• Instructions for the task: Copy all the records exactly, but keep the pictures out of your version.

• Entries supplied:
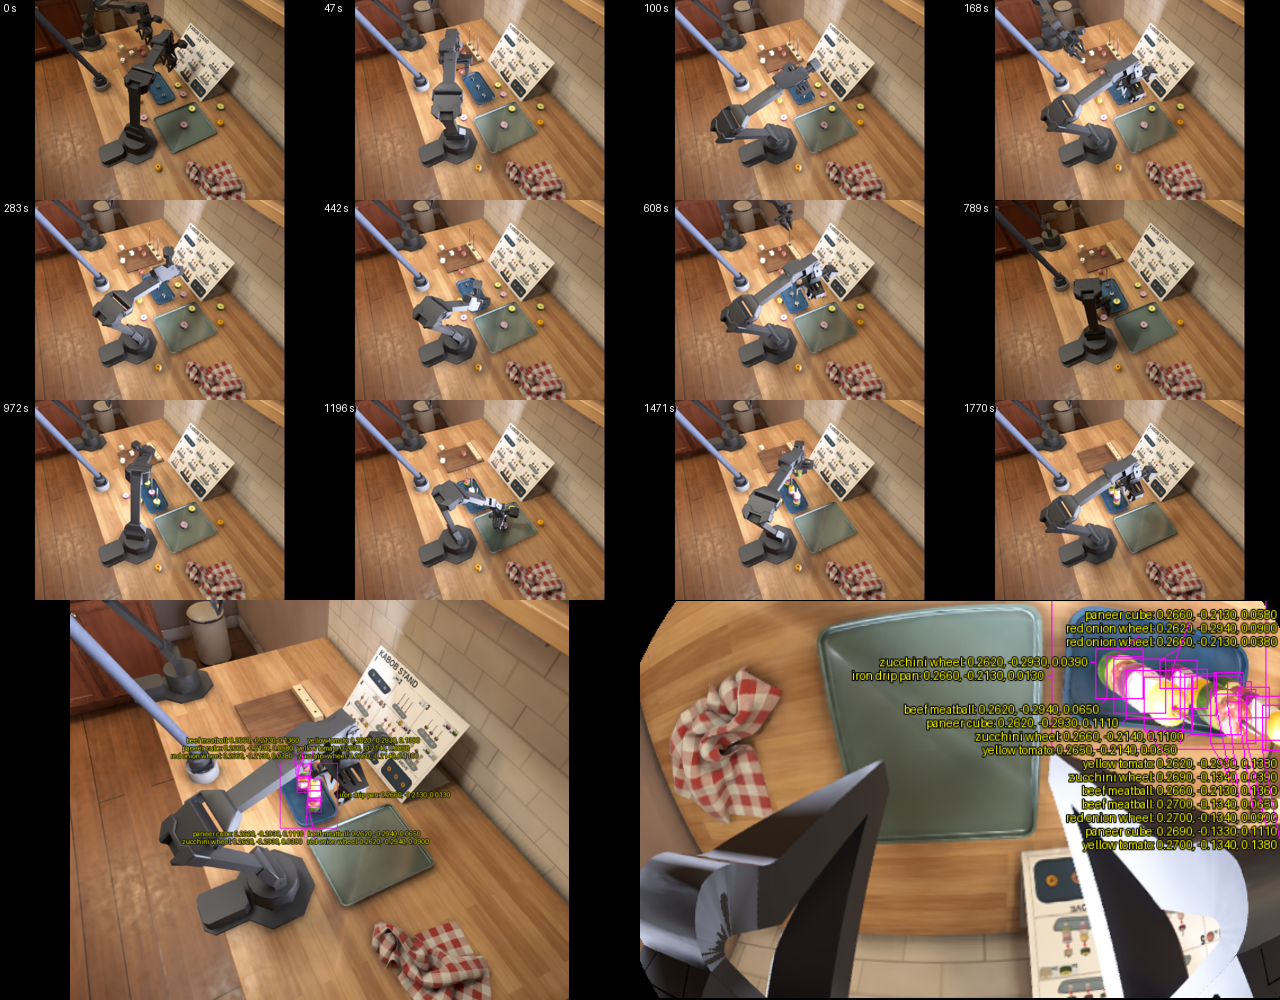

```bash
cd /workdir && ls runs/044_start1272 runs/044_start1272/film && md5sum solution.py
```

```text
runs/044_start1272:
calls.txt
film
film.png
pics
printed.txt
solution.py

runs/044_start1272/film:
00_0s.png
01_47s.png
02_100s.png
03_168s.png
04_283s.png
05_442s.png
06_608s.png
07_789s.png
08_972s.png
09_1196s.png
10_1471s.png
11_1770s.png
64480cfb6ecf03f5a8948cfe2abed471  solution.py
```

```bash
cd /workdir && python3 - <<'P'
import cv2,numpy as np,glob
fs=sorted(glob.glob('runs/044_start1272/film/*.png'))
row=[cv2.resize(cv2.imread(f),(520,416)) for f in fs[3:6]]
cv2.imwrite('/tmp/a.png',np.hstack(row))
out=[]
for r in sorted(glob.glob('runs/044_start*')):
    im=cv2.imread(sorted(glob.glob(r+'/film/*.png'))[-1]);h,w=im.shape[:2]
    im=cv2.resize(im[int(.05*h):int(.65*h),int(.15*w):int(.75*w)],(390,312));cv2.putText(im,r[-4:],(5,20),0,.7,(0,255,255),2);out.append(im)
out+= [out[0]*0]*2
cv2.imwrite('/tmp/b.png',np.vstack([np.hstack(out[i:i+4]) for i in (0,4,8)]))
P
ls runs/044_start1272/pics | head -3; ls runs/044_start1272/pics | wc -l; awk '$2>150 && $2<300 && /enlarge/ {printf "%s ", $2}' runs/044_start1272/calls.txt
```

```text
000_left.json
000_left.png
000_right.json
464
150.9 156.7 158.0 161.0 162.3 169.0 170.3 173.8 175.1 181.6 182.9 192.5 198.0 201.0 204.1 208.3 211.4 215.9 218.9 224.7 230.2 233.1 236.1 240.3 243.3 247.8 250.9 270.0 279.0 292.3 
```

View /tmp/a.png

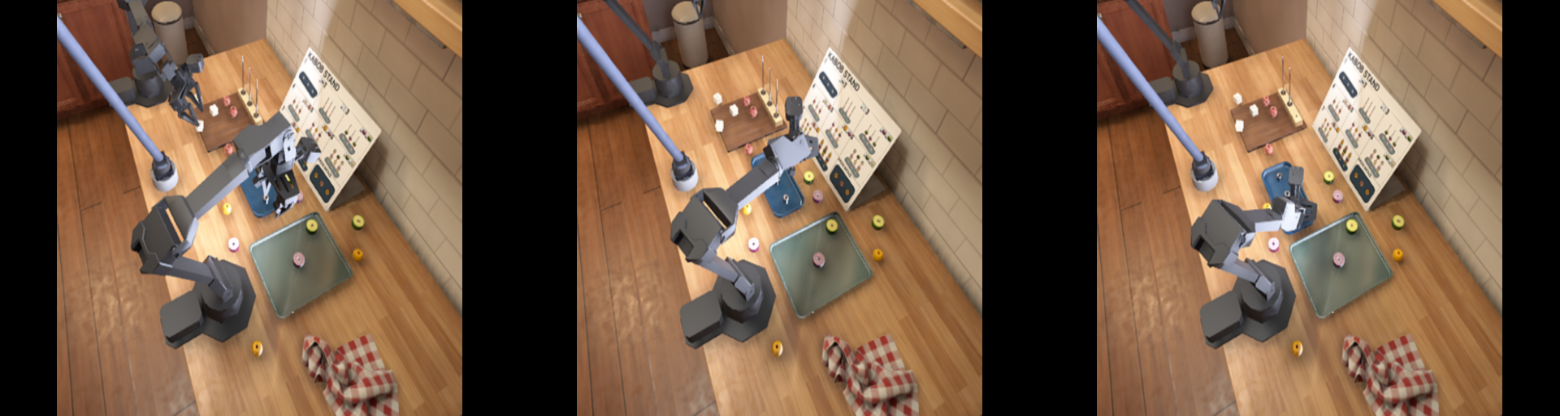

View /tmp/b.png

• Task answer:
```bash
cd /workdir && ls runs/044_start1272 runs/044_start1272/film && md5sum solution.py
```

```text
runs/044_start1272:
calls.txt
film
film.png
pics
printed.txt
solution.py

runs/044_start1272/film:
00_0s.png
01_47s.png
02_100s.png
03_168s.png
04_283s.png
05_442s.png
06_608s.png
07_789s.png
08_972s.png
09_1196s.png
10_1471s.png
11_1770s.png
64480cfb6ecf03f5a8948cfe2abed471  solution.py
```

```bash
cd /workdir && python3 - <<'P'
import cv2,numpy as np,glob
fs=sorted(glob.glob('runs/044_start1272/film/*.png'))
row=[cv2.resize(cv2.imread(f),(520,416)) for f in fs[3:6]]
cv2.imwrite('/tmp/a.png',np.hstack(row))
out=[]
for r in sorted(glob.glob('runs/044_start*')):
    im=cv2.imread(sorted(glob.glob(r+'/film/*.png'))[-1]);h,w=im.shape[:2]
    im=cv2.resize(im[int(.05*h):int(.65*h),int(.15*w):int(.75*w)],(390,312));cv2.putText(im,r[-4:],(5,20),0,.7,(0,255,255),2);out.append(im)
out+= [out[0]*0]*2
cv2.imwrite('/tmp/b.png',np.vstack([np.hstack(out[i:i+4]) for i in (0,4,8)]))
P
ls runs/044_start1272/pics | head -3; ls runs/044_start1272/pics | wc -l; awk '$2>150 && $2<300 && /enlarge/ {printf "%s ", $2}' runs/044_start1272/calls.txt
```

```text
000_left.json
000_left.png
000_right.json
464
150.9 156.7 158.0 161.0 162.3 169.0 170.3 173.8 175.1 181.6 182.9 192.5 198.0 201.0 204.1 208.3 211.4 215.9 218.9 224.7 230.2 233.1 236.1 240.3 243.3 247.8 250.9 270.0 279.0 292.3 
```

View /tmp/a.png


View /tmp/b.png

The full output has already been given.